Savana obéit à ses consignes et déglutit. Azima avait-elle perdu la tête en lui appliquant ce produit sans l'informer des risques ? Plus grand qu'elle, le reflet du cheikh dans le miroir s'arrêtait à ses larges épaules. Savana se vit rougir dans la glace quand il entreprit de défaire sa tresse. Ses gestes étaient prudents et délicats. Pour un homme ayant fait la guerre elle s'étonnait qu'il ne soit pas impatient de la défaire. De plus, elle ignorait quelle expression il arborait. Craignant qu'il puisse sentir les battements erratiques de son cœur, elle posa une main à la base de son cou pour le masser. Sa peau cuivrée si près de sa peau crémeuse donnait un contraste saisissant.

- En avant je vous prie, ordonna-t-il avec une note légère mais d'une voix toujours aussi grave.

Savana se pencha en réalisant qu'il aurait pu lui demander de l'embrasser...elle l'aurait fait tellement cet homme la fascinait.
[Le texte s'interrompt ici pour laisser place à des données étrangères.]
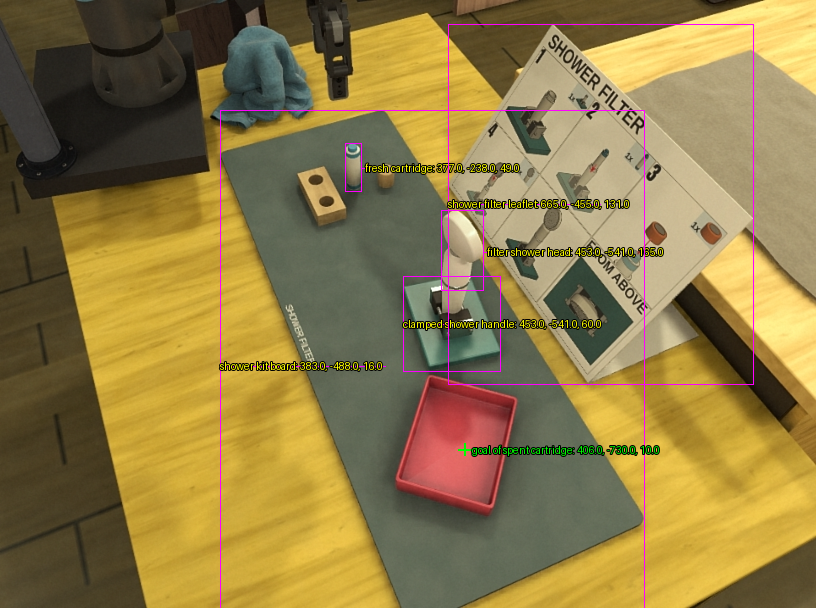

D'une main, il ramena ses cheveux en avant dans le lavabo. Un frisson courut le long de sa colonne vertébrale lorsque ses doigts se glissaient dans ses cheveux tout en laissant l'eau faire le reste du travail.
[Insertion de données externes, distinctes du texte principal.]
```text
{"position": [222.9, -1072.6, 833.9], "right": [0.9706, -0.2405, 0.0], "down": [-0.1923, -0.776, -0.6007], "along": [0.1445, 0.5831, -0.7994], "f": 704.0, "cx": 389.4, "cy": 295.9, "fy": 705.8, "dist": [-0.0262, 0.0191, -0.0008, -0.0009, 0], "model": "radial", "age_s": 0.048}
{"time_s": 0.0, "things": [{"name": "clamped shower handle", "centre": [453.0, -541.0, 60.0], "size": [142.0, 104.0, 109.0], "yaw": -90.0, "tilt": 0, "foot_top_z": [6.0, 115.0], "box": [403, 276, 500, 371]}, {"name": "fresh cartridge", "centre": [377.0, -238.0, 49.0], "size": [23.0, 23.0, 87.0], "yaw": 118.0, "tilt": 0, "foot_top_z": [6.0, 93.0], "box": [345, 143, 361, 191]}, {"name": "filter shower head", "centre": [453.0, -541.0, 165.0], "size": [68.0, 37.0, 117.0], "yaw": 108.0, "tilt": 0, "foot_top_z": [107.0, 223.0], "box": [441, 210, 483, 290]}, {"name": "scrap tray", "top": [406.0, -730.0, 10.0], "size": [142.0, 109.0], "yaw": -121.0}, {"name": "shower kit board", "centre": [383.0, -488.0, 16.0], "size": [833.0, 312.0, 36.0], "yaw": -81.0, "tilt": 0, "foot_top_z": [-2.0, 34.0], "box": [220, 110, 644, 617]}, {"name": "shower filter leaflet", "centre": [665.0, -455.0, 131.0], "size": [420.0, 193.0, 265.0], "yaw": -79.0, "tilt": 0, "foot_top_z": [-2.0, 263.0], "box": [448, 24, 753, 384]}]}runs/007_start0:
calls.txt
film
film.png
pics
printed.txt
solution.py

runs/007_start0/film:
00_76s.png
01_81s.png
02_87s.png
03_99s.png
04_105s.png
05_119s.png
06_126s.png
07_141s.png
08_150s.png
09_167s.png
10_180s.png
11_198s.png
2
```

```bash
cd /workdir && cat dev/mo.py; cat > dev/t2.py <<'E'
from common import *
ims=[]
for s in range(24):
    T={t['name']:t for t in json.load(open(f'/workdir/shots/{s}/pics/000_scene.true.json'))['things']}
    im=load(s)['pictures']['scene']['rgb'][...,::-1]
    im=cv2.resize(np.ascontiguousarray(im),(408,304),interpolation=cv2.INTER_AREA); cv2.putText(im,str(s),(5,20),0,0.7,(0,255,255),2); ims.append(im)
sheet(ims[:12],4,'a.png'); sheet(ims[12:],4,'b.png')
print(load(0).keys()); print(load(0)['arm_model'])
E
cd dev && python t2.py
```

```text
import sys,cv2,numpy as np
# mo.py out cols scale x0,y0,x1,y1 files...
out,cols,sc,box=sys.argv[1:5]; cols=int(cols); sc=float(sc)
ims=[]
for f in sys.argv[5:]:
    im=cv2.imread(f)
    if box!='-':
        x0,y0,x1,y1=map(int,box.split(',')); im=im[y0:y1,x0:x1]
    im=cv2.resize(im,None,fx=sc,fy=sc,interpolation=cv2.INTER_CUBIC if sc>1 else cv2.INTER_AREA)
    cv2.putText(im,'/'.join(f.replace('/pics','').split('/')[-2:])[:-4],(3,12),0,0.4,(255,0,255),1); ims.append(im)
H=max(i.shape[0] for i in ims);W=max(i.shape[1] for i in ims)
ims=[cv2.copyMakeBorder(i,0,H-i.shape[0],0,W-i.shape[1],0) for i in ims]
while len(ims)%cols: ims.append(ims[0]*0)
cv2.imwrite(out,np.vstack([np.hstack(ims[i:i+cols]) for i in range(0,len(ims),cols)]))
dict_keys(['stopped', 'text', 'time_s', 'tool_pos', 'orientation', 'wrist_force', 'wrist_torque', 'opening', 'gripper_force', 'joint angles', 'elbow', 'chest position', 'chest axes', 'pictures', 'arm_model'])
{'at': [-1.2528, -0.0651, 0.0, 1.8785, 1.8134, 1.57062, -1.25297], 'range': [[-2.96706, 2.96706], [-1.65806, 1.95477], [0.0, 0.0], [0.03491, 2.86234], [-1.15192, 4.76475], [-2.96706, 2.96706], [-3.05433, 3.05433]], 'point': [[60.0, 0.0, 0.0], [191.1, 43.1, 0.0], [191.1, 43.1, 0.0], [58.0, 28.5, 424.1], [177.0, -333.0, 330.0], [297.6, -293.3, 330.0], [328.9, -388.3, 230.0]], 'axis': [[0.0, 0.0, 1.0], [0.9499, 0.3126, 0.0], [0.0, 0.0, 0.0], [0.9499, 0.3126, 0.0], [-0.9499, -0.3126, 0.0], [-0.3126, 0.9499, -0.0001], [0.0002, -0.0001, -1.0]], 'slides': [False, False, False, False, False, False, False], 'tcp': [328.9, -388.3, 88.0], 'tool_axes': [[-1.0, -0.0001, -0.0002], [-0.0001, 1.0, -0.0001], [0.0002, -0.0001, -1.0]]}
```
- Vos cheveux sont si long, commenta-t-il comme s'il en était sidéré.

- Vos mains sont si grosses, rétorqua-t-elle sur un ton taquin.

Son pouce effleura sa nuque. Elle frémit et décida de le laisser la guider sans jamais sentir le besoin de mettre une distance entre eux. Il l'invita à se redresser tout en ramenant ses cheveux dans une serviette. Savana poussa un soupir de soulagement en remarquant que sa couleur de cheveux n'avait pas viré au roux.

- Je vous ai menti, laissa-t-il tomber le regard rivé sur ses cheveux.

Interloquée elle fronça des sourcils.

- Vos cheveux ne craignaient rien, expliqua-t-il en laissant tomber la serviette par terre ; j'ai trouvé ce prétexte pour vous toucher.

Savana rougit. Il avait plissé ses épais sourcils, l'air songeur. Comme s'il s'en voulait. Elle ne sut quoi dire. Cette confidence n'était pas seulement un aveu mais une preuve évidente qu'elle l'intéressait. Mais pourquoi ? Se demanda-t-elle en levant les yeux vers lui. Sa bouche était tordue. Son regard durcit par le remord. Lui aussi souffrait d'un mal intérieur. Est-ce que sa présence suffisait à panser ces plaies ? Était-ce pour cette raison qu'elle était ici ?

- Pourquoi vous faites tout cela pour moi ? Demanda-t-elle alors en s'entourant de ses bras.

Suspendue sur un fil en attendant qu'il réponde Savana eut un bref mouvement de recule lorsqu'il leva le plat de sa main pour tenter d'effleurer sa joue. Il ferma son poing comme pour se l'interdire et quitta la salle de bain sans aucune explication, sans un regard susceptible de la guider dans ses propres pensées.